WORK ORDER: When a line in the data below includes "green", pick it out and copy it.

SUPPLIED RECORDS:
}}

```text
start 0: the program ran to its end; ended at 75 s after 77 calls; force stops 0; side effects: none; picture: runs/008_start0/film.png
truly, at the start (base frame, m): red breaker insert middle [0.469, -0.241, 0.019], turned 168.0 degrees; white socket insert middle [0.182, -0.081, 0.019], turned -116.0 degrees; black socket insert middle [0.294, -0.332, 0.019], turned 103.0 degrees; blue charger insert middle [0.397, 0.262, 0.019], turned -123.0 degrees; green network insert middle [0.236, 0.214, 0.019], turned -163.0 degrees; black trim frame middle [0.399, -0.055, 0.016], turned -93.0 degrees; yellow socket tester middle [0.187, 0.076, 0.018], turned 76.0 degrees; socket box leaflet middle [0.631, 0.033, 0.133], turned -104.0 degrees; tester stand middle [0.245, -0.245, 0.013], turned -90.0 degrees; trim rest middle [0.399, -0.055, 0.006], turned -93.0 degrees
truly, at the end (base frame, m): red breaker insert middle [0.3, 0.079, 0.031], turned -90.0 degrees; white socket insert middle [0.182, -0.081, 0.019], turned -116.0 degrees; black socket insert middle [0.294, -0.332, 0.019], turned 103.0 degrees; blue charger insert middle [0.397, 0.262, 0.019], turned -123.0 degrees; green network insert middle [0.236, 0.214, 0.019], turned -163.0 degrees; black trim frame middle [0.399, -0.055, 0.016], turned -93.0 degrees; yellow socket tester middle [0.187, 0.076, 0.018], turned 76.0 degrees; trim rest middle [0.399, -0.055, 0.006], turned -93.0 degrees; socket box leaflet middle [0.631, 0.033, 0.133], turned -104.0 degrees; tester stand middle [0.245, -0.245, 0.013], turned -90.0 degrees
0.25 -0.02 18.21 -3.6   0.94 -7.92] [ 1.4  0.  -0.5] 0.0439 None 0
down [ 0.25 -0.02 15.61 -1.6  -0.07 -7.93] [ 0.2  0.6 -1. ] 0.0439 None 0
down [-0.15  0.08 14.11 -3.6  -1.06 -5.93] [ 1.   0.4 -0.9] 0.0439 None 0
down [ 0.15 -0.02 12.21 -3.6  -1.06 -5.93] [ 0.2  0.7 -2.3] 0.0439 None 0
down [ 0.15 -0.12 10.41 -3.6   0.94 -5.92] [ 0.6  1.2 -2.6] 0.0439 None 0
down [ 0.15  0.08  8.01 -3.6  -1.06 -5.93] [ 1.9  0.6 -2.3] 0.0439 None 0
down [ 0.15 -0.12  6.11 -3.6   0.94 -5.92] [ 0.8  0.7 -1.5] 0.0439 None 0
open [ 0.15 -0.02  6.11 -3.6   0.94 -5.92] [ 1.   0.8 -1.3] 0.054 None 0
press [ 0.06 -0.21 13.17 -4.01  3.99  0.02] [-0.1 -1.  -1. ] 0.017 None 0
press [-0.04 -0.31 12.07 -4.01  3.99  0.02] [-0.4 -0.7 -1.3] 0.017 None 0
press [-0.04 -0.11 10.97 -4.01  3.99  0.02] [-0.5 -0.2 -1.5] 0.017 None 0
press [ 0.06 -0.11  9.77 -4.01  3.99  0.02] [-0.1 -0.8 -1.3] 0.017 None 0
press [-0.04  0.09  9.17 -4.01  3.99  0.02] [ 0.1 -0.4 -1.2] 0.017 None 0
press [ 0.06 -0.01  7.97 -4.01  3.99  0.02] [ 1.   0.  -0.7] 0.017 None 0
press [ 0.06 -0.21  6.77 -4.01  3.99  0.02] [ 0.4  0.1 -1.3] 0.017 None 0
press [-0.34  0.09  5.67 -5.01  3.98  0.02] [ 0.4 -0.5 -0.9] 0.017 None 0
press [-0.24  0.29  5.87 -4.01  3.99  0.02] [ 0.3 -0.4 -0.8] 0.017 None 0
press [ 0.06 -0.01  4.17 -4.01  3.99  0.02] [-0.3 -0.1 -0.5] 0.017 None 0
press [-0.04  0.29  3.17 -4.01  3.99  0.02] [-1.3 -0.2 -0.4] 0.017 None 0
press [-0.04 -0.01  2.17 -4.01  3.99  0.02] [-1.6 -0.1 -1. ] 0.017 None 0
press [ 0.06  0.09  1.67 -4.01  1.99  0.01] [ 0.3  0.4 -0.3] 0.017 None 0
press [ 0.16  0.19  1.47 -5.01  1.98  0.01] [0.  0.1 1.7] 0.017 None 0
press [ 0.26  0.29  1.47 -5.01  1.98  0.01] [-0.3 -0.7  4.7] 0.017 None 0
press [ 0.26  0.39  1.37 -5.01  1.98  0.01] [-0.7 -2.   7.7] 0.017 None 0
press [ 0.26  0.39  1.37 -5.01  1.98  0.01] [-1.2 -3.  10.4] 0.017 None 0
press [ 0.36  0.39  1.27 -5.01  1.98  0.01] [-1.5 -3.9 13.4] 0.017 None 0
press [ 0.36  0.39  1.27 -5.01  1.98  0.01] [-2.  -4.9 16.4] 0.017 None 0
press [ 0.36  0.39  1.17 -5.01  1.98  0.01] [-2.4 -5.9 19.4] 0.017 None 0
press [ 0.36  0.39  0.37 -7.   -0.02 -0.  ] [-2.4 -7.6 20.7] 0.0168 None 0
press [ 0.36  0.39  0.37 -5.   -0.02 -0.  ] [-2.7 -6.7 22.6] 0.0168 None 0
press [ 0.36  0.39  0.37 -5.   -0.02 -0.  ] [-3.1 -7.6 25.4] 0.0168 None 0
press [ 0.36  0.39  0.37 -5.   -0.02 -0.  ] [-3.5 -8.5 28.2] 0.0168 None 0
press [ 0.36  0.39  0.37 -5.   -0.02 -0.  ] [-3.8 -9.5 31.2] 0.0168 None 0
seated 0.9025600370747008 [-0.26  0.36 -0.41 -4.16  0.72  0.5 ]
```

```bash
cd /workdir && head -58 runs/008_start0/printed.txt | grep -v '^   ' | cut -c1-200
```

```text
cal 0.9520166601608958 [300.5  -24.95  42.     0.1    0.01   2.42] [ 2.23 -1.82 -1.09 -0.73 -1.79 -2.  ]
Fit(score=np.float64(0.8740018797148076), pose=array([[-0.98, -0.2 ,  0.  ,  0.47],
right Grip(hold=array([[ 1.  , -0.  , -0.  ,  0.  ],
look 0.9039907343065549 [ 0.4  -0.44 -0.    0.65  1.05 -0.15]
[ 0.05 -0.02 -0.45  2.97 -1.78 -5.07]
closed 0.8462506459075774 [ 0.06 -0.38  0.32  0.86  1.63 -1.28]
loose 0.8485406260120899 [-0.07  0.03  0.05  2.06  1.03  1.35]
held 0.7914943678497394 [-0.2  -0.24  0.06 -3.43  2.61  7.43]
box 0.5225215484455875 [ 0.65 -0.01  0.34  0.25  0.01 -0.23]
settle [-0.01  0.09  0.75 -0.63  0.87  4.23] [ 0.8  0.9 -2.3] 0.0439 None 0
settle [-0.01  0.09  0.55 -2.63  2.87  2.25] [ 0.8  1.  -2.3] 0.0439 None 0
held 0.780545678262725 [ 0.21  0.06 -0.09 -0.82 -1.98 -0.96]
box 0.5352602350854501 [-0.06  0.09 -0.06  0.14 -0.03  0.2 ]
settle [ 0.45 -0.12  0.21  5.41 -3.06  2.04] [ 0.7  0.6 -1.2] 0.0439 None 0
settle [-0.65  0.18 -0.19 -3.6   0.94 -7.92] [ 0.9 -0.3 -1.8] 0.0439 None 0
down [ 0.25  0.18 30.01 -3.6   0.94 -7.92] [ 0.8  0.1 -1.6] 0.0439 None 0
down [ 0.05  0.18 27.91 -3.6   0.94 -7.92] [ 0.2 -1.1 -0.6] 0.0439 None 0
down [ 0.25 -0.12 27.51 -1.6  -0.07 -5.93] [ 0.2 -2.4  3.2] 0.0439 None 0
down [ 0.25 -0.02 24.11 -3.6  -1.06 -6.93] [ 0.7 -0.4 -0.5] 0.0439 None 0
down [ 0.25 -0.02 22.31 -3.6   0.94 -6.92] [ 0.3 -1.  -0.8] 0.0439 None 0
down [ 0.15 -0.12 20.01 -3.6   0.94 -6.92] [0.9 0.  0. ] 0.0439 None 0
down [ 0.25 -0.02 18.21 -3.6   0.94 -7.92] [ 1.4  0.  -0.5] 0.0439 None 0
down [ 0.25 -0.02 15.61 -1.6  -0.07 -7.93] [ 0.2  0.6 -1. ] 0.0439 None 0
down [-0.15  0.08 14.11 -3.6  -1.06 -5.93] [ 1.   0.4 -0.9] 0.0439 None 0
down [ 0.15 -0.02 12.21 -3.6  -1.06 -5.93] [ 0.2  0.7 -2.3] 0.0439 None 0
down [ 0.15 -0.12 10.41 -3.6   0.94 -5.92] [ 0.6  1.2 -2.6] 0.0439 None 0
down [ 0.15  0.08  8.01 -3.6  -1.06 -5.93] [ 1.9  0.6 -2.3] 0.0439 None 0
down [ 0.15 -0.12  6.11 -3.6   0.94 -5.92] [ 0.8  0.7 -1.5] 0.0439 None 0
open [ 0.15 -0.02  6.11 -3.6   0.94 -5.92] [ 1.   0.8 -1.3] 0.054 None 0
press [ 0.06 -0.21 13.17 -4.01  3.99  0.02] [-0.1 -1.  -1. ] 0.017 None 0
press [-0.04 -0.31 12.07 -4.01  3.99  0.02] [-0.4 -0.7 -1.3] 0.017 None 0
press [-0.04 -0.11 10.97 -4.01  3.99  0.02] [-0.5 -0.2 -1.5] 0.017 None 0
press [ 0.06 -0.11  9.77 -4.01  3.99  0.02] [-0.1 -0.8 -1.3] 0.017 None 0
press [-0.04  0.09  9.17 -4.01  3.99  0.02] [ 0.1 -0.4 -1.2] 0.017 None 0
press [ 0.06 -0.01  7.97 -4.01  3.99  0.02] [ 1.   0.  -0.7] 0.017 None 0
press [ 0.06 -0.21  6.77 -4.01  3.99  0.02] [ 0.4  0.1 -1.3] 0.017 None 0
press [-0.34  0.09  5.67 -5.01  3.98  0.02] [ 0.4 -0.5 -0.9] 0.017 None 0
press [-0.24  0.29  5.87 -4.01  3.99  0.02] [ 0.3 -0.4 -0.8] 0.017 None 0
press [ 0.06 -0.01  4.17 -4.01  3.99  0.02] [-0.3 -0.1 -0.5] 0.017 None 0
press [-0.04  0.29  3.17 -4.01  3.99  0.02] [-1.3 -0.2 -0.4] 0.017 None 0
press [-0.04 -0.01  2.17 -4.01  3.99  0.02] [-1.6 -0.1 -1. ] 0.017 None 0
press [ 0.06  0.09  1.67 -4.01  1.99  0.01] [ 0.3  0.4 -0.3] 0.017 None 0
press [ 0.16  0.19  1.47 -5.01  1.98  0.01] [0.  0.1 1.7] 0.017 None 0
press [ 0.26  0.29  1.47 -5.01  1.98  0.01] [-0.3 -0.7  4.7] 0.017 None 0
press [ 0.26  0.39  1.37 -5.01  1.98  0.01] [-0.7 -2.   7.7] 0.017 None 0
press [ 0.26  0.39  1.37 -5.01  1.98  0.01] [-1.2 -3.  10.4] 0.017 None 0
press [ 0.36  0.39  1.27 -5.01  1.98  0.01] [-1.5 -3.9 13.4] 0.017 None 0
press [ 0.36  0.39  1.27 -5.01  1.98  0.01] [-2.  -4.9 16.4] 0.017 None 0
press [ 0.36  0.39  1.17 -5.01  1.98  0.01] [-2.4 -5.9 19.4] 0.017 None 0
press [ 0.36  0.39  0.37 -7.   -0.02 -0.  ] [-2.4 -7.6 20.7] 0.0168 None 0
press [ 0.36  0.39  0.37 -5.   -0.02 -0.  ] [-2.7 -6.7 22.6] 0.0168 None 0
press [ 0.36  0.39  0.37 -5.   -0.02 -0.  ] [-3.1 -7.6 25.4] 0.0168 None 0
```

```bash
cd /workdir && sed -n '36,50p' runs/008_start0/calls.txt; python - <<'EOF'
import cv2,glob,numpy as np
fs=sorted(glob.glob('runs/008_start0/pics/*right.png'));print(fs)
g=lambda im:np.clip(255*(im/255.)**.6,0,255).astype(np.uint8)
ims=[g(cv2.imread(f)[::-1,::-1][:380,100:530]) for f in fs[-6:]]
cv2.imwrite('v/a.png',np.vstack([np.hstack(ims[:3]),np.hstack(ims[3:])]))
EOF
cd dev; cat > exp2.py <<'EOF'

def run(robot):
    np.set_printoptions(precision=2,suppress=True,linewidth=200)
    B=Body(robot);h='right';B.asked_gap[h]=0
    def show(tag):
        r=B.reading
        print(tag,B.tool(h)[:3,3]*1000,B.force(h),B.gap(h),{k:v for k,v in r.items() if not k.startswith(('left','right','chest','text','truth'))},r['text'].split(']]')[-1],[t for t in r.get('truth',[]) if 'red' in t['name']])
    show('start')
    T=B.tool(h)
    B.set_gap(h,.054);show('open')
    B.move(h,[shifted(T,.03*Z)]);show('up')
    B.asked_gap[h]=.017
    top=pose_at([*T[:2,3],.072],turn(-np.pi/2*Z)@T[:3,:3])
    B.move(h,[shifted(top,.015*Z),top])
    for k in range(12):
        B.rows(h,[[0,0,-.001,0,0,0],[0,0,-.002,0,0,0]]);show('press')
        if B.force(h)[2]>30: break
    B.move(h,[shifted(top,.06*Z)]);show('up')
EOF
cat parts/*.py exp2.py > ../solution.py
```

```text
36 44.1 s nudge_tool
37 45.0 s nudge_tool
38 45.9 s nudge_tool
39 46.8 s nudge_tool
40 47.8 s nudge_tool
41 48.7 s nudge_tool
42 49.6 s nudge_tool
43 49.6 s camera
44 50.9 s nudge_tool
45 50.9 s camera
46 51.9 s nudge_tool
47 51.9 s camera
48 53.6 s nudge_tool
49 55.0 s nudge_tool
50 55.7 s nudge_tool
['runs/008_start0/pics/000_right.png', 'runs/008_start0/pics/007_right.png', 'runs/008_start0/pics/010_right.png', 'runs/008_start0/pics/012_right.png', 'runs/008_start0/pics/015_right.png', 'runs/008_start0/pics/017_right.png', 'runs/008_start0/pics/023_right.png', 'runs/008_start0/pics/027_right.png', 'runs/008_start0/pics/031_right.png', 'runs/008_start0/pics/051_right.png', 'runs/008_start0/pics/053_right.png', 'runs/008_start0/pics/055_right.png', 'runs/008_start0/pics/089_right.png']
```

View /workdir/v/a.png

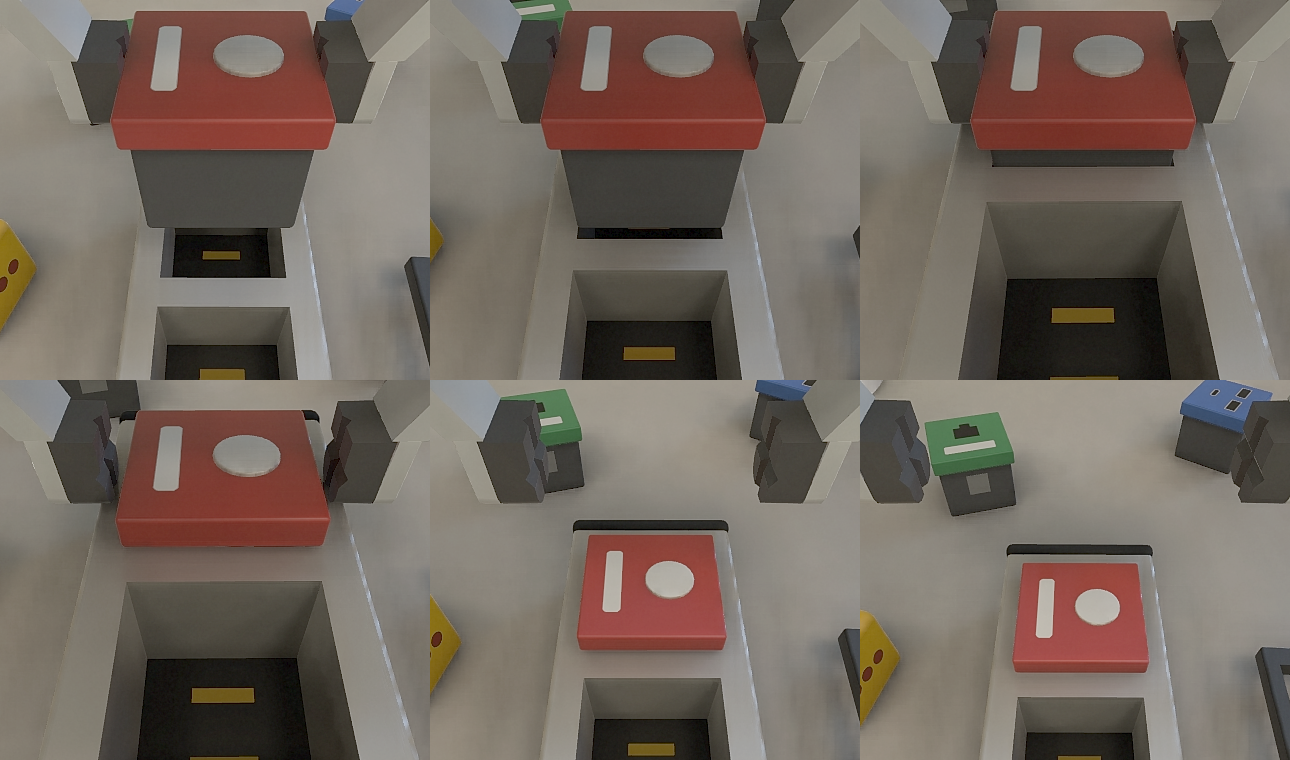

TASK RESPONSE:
truly, at the start (base frame, m): red breaker insert middle [0.469, -0.241, 0.019], turned 168.0 degrees; white socket insert middle [0.182, -0.081, 0.019], turned -116.0 degrees; black socket insert middle [0.294, -0.332, 0.019], turned 103.0 degrees; blue charger insert middle [0.397, 0.262, 0.019], turned -123.0 degrees; green network insert middle [0.236, 0.214, 0.019], turned -163.0 degrees; black trim frame middle [0.399, -0.055, 0.016], turned -93.0 degrees; yellow socket tester middle [0.187, 0.076, 0.018], turned 76.0 degrees; socket box leaflet middle [0.631, 0.033, 0.133], turned -104.0 degrees; tester stand middle [0.245, -0.245, 0.013], turned -90.0 degrees; trim rest middle [0.399, -0.055, 0.006], turned -93.0 degrees
truly, at the end (base frame, m): red breaker insert middle [0.3, 0.079, 0.031], turned -90.0 degrees; white socket insert middle [0.182, -0.081, 0.019], turned -116.0 degrees; black socket insert middle [0.294, -0.332, 0.019], turned 103.0 degrees; blue charger insert middle [0.397, 0.262, 0.019], turned -123.0 degrees; green network insert middle [0.236, 0.214, 0.019], turned -163.0 degrees; black trim frame middle [0.399, -0.055, 0.016], turned -93.0 degrees; yellow socket tester middle [0.187, 0.076, 0.018], turned 76.0 degrees; trim rest middle [0.399, -0.055, 0.006], turned -93.0 degrees; socket box leaflet middle [0.631, 0.033, 0.133], turned -104.0 degrees; tester stand middle [0.245, -0.245, 0.013], turned -90.0 degrees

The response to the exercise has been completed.